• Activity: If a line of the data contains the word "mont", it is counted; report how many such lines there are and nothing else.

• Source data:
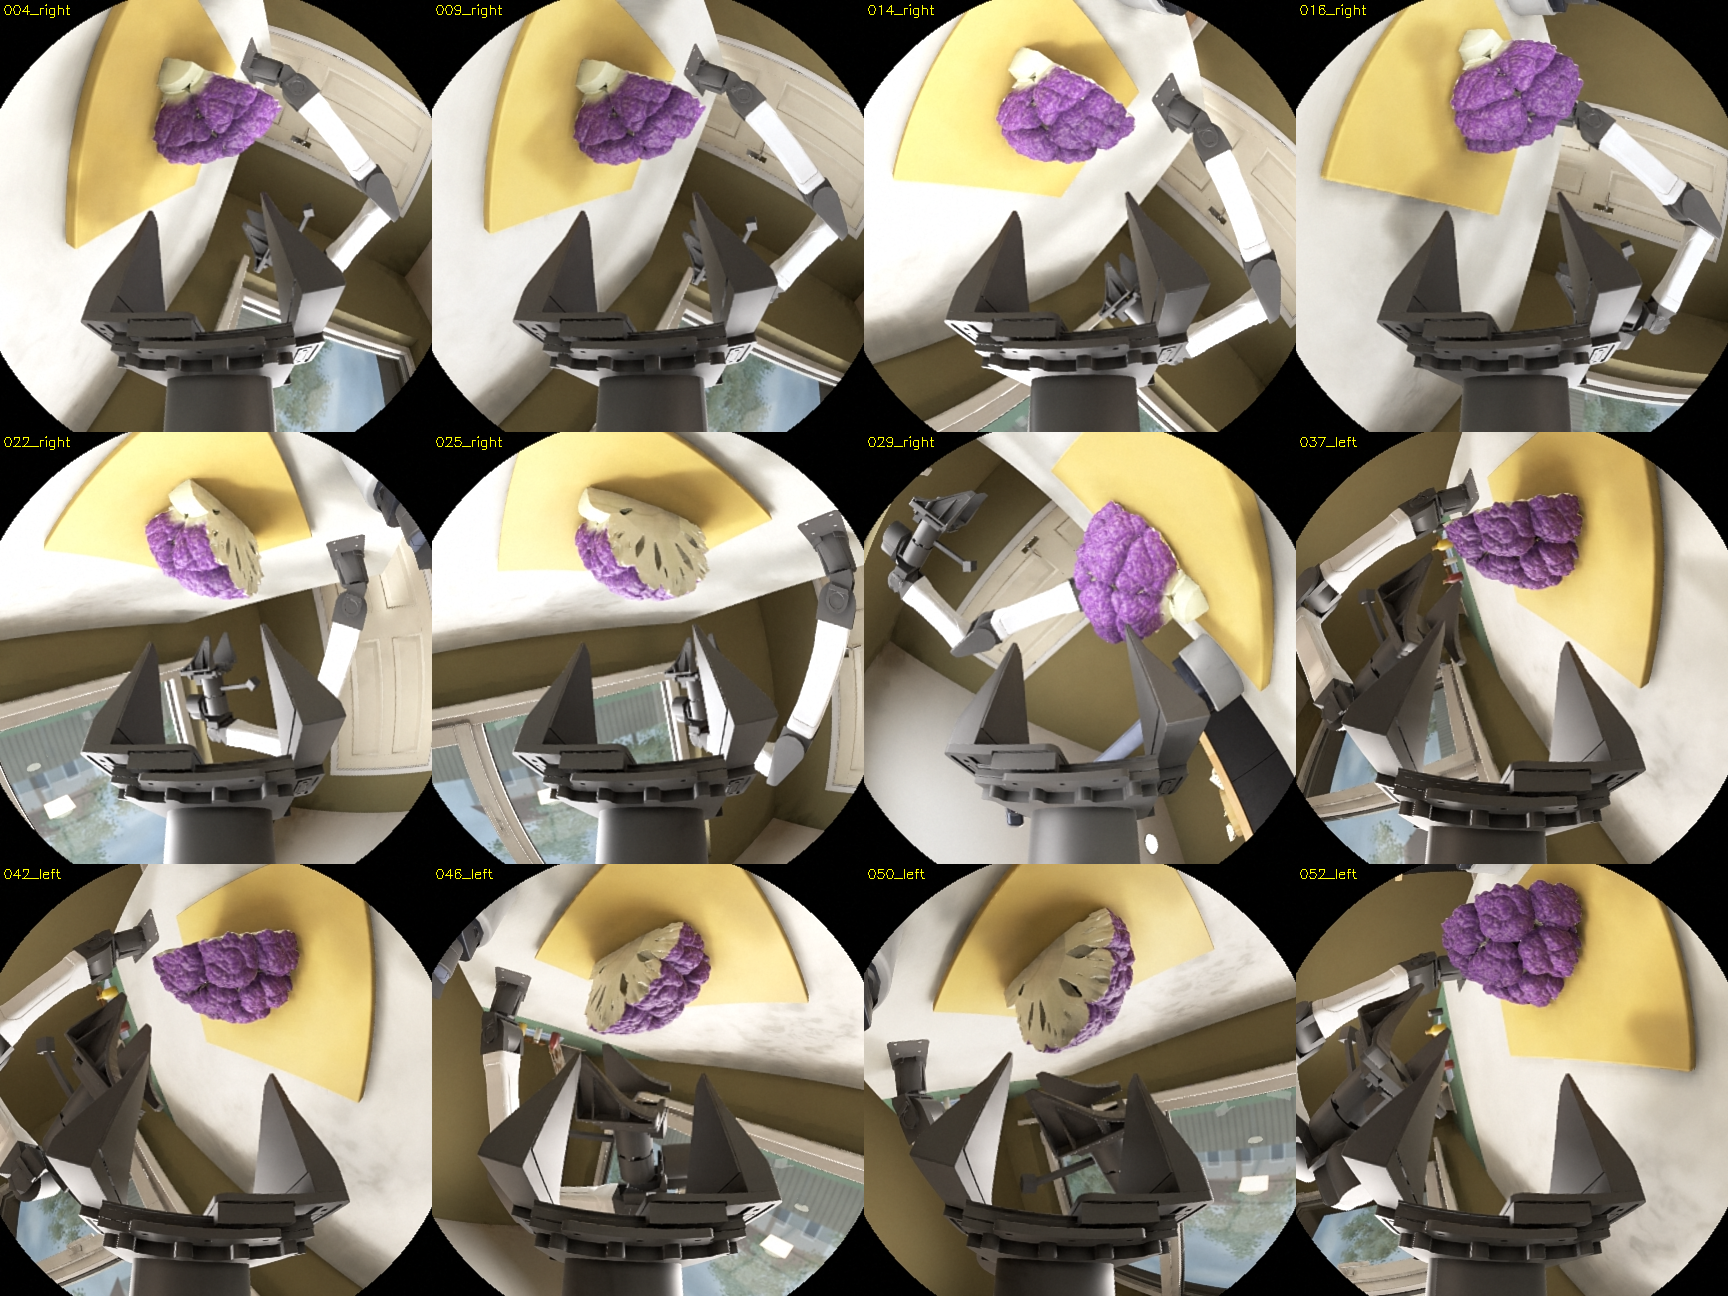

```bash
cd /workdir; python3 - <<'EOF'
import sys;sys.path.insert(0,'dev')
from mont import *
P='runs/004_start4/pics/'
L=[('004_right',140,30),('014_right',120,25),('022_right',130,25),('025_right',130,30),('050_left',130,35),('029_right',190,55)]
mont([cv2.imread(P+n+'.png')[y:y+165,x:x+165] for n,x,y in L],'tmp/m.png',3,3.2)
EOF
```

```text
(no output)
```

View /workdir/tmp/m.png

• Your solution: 2